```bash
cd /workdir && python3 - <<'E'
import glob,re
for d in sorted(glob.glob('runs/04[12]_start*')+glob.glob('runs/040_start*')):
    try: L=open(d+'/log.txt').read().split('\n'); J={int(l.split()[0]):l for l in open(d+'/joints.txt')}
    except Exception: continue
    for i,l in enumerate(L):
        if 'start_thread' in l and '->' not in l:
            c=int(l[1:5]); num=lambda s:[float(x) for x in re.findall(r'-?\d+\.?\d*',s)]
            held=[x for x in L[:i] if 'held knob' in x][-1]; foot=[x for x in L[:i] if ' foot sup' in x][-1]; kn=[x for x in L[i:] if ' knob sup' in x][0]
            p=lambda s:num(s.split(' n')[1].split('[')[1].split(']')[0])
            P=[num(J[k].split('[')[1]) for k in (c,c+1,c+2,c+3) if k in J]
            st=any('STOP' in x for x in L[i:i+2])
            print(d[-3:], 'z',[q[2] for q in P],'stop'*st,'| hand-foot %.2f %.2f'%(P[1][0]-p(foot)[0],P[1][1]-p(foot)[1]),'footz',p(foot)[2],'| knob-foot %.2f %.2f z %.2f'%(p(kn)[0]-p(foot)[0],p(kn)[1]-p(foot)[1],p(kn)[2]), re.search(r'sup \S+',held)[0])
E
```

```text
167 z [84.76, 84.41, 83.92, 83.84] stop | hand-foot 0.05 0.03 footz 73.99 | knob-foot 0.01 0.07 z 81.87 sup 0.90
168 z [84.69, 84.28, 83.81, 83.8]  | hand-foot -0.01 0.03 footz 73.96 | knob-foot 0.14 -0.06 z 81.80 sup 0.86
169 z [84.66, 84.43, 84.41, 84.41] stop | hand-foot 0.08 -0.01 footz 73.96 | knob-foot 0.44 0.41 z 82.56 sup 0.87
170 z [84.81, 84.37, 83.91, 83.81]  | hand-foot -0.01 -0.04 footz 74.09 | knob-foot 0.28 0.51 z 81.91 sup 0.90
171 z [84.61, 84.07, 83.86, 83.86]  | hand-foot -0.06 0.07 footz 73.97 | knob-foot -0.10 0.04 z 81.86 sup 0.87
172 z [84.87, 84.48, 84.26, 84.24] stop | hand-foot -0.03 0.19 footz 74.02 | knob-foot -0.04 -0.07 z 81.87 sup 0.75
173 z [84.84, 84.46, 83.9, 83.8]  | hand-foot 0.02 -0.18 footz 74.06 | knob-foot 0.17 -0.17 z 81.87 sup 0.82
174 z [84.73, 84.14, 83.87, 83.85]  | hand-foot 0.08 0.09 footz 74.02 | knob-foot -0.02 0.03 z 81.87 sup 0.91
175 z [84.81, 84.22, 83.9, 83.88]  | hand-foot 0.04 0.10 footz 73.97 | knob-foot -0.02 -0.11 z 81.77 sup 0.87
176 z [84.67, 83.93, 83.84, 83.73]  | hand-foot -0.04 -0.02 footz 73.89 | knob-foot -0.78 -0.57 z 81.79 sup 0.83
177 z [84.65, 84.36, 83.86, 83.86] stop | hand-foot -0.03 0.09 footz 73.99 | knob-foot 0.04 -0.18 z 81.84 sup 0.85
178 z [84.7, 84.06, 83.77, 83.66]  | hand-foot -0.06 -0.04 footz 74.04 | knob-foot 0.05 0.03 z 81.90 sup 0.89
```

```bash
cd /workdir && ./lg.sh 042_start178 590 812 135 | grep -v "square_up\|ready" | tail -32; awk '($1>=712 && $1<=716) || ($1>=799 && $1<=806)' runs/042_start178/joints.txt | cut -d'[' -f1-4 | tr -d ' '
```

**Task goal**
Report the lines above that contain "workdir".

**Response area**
cd /workdir && python3 - <<'E'
cd /workdir && ./lg.sh 042_start178 590 812 135 | grep -v "square_up\|ready" | tail -32; awk '($1>=712 && $1<=716) || ($1>=799 && $1<=806)' runs/042_start178/joints.txt | cut -d'[' -f1-4 | tr -d ' '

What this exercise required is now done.